Предположения ее оказались правильными: исправный кредитор оказался весьма неисправным плательщиком: за ним числилось немало чужого имущества. Она настояла на том, чтобы кредитору предложили вернуть оборудование института, после чего он получит свой прибор.
Быков так и не узнал, почему вдруг прекратились претензии университета на газообменный аппарат…
— Вы отдали прибор? — спросил как-то ученый сотрудницу.
— Нет, — спокойно ответила она.
— Хорошо сделали, — сказал он, — хорошо!
Случалось, что девушку вдруг покидала ее деловитая строгость. Она становилась любезной и мягкой и даже подолгу могла болтать. Никто не узнавал в ней прежнюю ассистентку — молчаливую, сдержанную и непримиримую. Удивительно, что это происходило, когда дела и заботы особенно донимали ее и возбужденная мысль стояла перед трудной задачей. Оказывается, что так ей легче обдумать будущий опыт, принять решение, с чего начинать. Странная способность под покровом покоя домогаться победы в тяжелой борьбе! Пройдет некоторое время, состояние беззаботности минует, и она станет прежней, дела и заботы пойдут своим чередом.
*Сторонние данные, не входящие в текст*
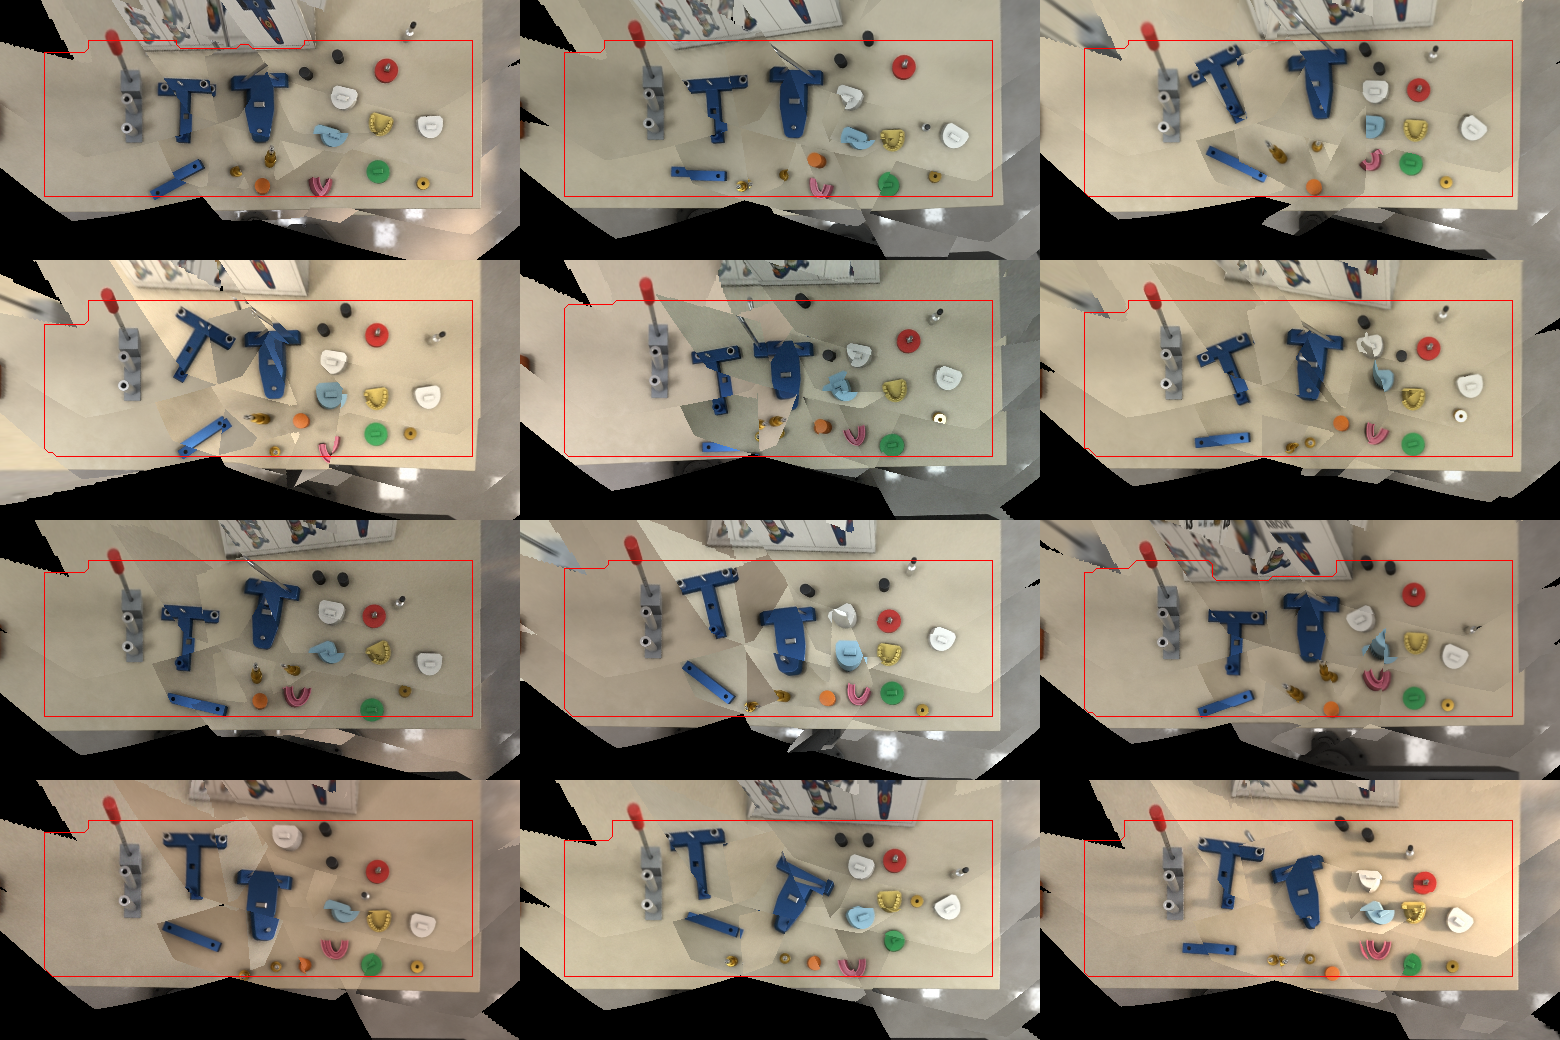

Маленькую ассистентку, обремененную множеством дел, можно нередко встретить у Быкова. В кабинете у него всегда много людей, он до крайности занят, и ей приходится подолгу его ждать. Особенно могут затянуться его разговоры с другими, когда встреча с помощницей ничего хорошего ему не сулит. Она имеет основания быть им недовольной: ученый обещал явиться на опыт и не пришел, обещал что-то выяснить и забыл… Он угадывал ее настроение по сдержанным движениям, сгорбившейся фигурке и низко опущенным глазам, но, пока в кабинете остается хоть кто-нибудь, кроме него, она будет терпеливо молчать.
Бывает и так — профессор, завидев помощницу, оставляет все дела, чтобы расспросить:
— Что у вас нового? Добились чего-нибудь? Расскажите.
Кабинет его рядом с ее лабораторией, он знает все, что творится у нее, но она умеет с увлечением рассказывать, и ему просто приятно послушать ее.
Годы мало изменили ассистентку, не изменили они и Быкова. По-прежнему обширен круг его интересов, по-прежнему тесно ему в лаборатории. Он любит многое другое и не менее страстно. Его волнует коллекция ex libris, новый экспонат в обширном альбоме, оригинальное измышление библиофила, театр и музыка, выставка живописи. Случается, что Быков оставляет замечательный опыт, не доводит его до конца и спешил к букинисту порыться в книгах, купить уникум, украшенный редким автографом. Быкова знают коллекционеры и скупщики картин, они не раз убеждались, что он за деньгами не постоит, отдаст последнее за сущую безделицу.